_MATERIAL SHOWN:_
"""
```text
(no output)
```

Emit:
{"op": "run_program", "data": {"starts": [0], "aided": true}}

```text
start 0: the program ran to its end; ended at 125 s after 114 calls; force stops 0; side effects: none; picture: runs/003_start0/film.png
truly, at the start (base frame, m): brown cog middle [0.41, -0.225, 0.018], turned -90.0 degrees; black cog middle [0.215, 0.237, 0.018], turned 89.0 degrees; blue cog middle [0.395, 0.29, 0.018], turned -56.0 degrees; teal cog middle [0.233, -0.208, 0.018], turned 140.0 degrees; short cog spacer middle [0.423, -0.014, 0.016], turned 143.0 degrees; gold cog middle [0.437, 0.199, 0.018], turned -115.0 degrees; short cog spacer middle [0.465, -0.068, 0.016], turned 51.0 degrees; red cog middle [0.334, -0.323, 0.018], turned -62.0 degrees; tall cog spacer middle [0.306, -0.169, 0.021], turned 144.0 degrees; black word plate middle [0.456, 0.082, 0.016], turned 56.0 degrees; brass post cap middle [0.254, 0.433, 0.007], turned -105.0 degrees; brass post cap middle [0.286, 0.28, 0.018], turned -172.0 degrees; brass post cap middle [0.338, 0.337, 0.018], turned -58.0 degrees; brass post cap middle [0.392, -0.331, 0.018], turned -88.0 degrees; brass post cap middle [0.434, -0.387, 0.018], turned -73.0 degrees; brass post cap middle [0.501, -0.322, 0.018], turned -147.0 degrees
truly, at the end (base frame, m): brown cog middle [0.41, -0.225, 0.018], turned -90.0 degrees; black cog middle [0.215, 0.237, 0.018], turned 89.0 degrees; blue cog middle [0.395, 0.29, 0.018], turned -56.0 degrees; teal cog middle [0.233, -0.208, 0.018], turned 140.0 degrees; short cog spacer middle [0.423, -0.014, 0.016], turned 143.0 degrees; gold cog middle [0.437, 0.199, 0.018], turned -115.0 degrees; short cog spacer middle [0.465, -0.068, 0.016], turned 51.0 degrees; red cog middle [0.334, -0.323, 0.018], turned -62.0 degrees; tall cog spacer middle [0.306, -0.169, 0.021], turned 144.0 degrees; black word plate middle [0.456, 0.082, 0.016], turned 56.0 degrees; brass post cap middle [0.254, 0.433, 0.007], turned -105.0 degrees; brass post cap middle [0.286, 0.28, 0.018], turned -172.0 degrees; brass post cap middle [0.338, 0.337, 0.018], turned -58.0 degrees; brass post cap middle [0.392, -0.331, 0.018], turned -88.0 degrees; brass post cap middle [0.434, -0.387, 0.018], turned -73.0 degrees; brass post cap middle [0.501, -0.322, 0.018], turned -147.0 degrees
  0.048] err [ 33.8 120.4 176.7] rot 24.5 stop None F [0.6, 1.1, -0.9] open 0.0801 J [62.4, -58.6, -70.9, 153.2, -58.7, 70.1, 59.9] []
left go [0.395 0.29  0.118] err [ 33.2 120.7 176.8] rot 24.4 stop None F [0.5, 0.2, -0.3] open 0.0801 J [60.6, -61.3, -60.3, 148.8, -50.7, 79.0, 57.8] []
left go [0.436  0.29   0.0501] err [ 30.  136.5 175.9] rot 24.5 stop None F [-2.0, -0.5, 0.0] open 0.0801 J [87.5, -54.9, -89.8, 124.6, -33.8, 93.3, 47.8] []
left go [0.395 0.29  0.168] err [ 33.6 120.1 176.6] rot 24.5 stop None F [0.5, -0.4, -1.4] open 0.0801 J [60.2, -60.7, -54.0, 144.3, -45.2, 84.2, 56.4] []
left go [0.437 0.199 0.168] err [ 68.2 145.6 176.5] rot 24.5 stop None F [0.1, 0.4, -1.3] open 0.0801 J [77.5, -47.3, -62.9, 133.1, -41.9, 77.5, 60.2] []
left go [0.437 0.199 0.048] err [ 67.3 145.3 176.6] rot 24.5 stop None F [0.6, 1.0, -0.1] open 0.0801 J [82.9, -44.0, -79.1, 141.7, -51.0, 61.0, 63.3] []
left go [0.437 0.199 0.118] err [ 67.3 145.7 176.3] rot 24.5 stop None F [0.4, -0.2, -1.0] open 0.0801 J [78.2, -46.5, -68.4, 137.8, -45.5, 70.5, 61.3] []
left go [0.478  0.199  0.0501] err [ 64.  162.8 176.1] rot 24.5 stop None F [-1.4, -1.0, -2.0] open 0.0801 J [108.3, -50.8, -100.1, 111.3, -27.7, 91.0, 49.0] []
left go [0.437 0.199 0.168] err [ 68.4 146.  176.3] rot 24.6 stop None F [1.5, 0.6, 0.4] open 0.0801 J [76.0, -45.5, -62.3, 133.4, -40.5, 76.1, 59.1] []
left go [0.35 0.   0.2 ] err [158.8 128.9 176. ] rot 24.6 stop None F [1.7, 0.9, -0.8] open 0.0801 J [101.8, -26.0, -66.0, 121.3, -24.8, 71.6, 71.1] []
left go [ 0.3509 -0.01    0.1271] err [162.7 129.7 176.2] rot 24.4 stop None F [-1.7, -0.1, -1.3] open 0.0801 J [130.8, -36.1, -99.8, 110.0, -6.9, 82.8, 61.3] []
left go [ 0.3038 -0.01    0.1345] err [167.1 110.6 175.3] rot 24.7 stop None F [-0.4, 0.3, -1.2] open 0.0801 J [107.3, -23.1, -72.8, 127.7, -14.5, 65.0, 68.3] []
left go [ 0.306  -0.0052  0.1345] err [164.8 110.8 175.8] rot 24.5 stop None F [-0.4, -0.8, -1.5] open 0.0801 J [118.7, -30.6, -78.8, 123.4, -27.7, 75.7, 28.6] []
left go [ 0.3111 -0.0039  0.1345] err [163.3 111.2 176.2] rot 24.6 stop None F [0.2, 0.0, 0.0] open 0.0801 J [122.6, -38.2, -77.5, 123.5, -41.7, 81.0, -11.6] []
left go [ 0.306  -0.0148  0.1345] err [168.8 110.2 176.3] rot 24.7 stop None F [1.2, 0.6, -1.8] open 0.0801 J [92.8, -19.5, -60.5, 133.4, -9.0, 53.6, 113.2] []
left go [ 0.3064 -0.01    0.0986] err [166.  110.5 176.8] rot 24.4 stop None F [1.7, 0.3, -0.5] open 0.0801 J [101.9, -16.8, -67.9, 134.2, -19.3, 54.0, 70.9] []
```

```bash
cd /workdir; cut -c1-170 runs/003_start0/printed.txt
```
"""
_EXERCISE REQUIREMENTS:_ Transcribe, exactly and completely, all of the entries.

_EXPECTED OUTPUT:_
```text
(no output)
```

Emit:
{"op": "run_program", "data": {"starts": [0], "aided": true}}

```text
start 0: the program ran to its end; ended at 125 s after 114 calls; force stops 0; side effects: none; picture: runs/003_start0/film.png
truly, at the start (base frame, m): brown cog middle [0.41, -0.225, 0.018], turned -90.0 degrees; black cog middle [0.215, 0.237, 0.018], turned 89.0 degrees; blue cog middle [0.395, 0.29, 0.018], turned -56.0 degrees; teal cog middle [0.233, -0.208, 0.018], turned 140.0 degrees; short cog spacer middle [0.423, -0.014, 0.016], turned 143.0 degrees; gold cog middle [0.437, 0.199, 0.018], turned -115.0 degrees; short cog spacer middle [0.465, -0.068, 0.016], turned 51.0 degrees; red cog middle [0.334, -0.323, 0.018], turned -62.0 degrees; tall cog spacer middle [0.306, -0.169, 0.021], turned 144.0 degrees; black word plate middle [0.456, 0.082, 0.016], turned 56.0 degrees; brass post cap middle [0.254, 0.433, 0.007], turned -105.0 degrees; brass post cap middle [0.286, 0.28, 0.018], turned -172.0 degrees; brass post cap middle [0.338, 0.337, 0.018], turned -58.0 degrees; brass post cap middle [0.392, -0.331, 0.018], turned -88.0 degrees; brass post cap middle [0.434, -0.387, 0.018], turned -73.0 degrees; brass post cap middle [0.501, -0.322, 0.018], turned -147.0 degrees
truly, at the end (base frame, m): brown cog middle [0.41, -0.225, 0.018], turned -90.0 degrees; black cog middle [0.215, 0.237, 0.018], turned 89.0 degrees; blue cog middle [0.395, 0.29, 0.018], turned -56.0 degrees; teal cog middle [0.233, -0.208, 0.018], turned 140.0 degrees; short cog spacer middle [0.423, -0.014, 0.016], turned 143.0 degrees; gold cog middle [0.437, 0.199, 0.018], turned -115.0 degrees; short cog spacer middle [0.465, -0.068, 0.016], turned 51.0 degrees; red cog middle [0.334, -0.323, 0.018], turned -62.0 degrees; tall cog spacer middle [0.306, -0.169, 0.021], turned 144.0 degrees; black word plate middle [0.456, 0.082, 0.016], turned 56.0 degrees; brass post cap middle [0.254, 0.433, 0.007], turned -105.0 degrees; brass post cap middle [0.286, 0.28, 0.018], turned -172.0 degrees; brass post cap middle [0.338, 0.337, 0.018], turned -58.0 degrees; brass post cap middle [0.392, -0.331, 0.018], turned -88.0 degrees; brass post cap middle [0.434, -0.387, 0.018], turned -73.0 degrees; brass post cap middle [0.501, -0.322, 0.018], turned -147.0 degrees
  0.048] err [ 33.8 120.4 176.7] rot 24.5 stop None F [0.6, 1.1, -0.9] open 0.0801 J [62.4, -58.6, -70.9, 153.2, -58.7, 70.1, 59.9] []
left go [0.395 0.29  0.118] err [ 33.2 120.7 176.8] rot 24.4 stop None F [0.5, 0.2, -0.3] open 0.0801 J [60.6, -61.3, -60.3, 148.8, -50.7, 79.0, 57.8] []
left go [0.436  0.29   0.0501] err [ 30.  136.5 175.9] rot 24.5 stop None F [-2.0, -0.5, 0.0] open 0.0801 J [87.5, -54.9, -89.8, 124.6, -33.8, 93.3, 47.8] []
left go [0.395 0.29  0.168] err [ 33.6 120.1 176.6] rot 24.5 stop None F [0.5, -0.4, -1.4] open 0.0801 J [60.2, -60.7, -54.0, 144.3, -45.2, 84.2, 56.4] []
left go [0.437 0.199 0.168] err [ 68.2 145.6 176.5] rot 24.5 stop None F [0.1, 0.4, -1.3] open 0.0801 J [77.5, -47.3, -62.9, 133.1, -41.9, 77.5, 60.2] []
left go [0.437 0.199 0.048] err [ 67.3 145.3 176.6] rot 24.5 stop None F [0.6, 1.0, -0.1] open 0.0801 J [82.9, -44.0, -79.1, 141.7, -51.0, 61.0, 63.3] []
left go [0.437 0.199 0.118] err [ 67.3 145.7 176.3] rot 24.5 stop None F [0.4, -0.2, -1.0] open 0.0801 J [78.2, -46.5, -68.4, 137.8, -45.5, 70.5, 61.3] []
left go [0.478  0.199  0.0501] err [ 64.  162.8 176.1] rot 24.5 stop None F [-1.4, -1.0, -2.0] open 0.0801 J [108.3, -50.8, -100.1, 111.3, -27.7, 91.0, 49.0] []
left go [0.437 0.199 0.168] err [ 68.4 146.  176.3] rot 24.6 stop None F [1.5, 0.6, 0.4] open 0.0801 J [76.0, -45.5, -62.3, 133.4, -40.5, 76.1, 59.1] []
left go [0.35 0.   0.2 ] err [158.8 128.9 176. ] rot 24.6 stop None F [1.7, 0.9, -0.8] open 0.0801 J [101.8, -26.0, -66.0, 121.3, -24.8, 71.6, 71.1] []
left go [ 0.3509 -0.01    0.1271] err [162.7 129.7 176.2] rot 24.4 stop None F [-1.7, -0.1, -1.3] open 0.0801 J [130.8, -36.1, -99.8, 110.0, -6.9, 82.8, 61.3] []
left go [ 0.3038 -0.01    0.1345] err [167.1 110.6 175.3] rot 24.7 stop None F [-0.4, 0.3, -1.2] open 0.0801 J [107.3, -23.1, -72.8, 127.7, -14.5, 65.0, 68.3] []
left go [ 0.306  -0.0052  0.1345] err [164.8 110.8 175.8] rot 24.5 stop None F [-0.4, -0.8, -1.5] open 0.0801 J [118.7, -30.6, -78.8, 123.4, -27.7, 75.7, 28.6] []
left go [ 0.3111 -0.0039  0.1345] err [163.3 111.2 176.2] rot 24.6 stop None F [0.2, 0.0, 0.0] open 0.0801 J [122.6, -38.2, -77.5, 123.5, -41.7, 81.0, -11.6] []
left go [ 0.306  -0.0148  0.1345] err [168.8 110.2 176.3] rot 24.7 stop None F [1.2, 0.6, -1.8] open 0.0801 J [92.8, -19.5, -60.5, 133.4, -9.0, 53.6, 113.2] []
left go [ 0.3064 -0.01    0.0986] err [166.  110.5 176.8] rot 24.4 stop None F [1.7, 0.3, -0.5] open 0.0801 J [101.9, -16.8, -67.9, 134.2, -19.3, 54.0, 70.9] []
```

```bash
cd /workdir; cut -c1-170 runs/003_start0/printed.txt
```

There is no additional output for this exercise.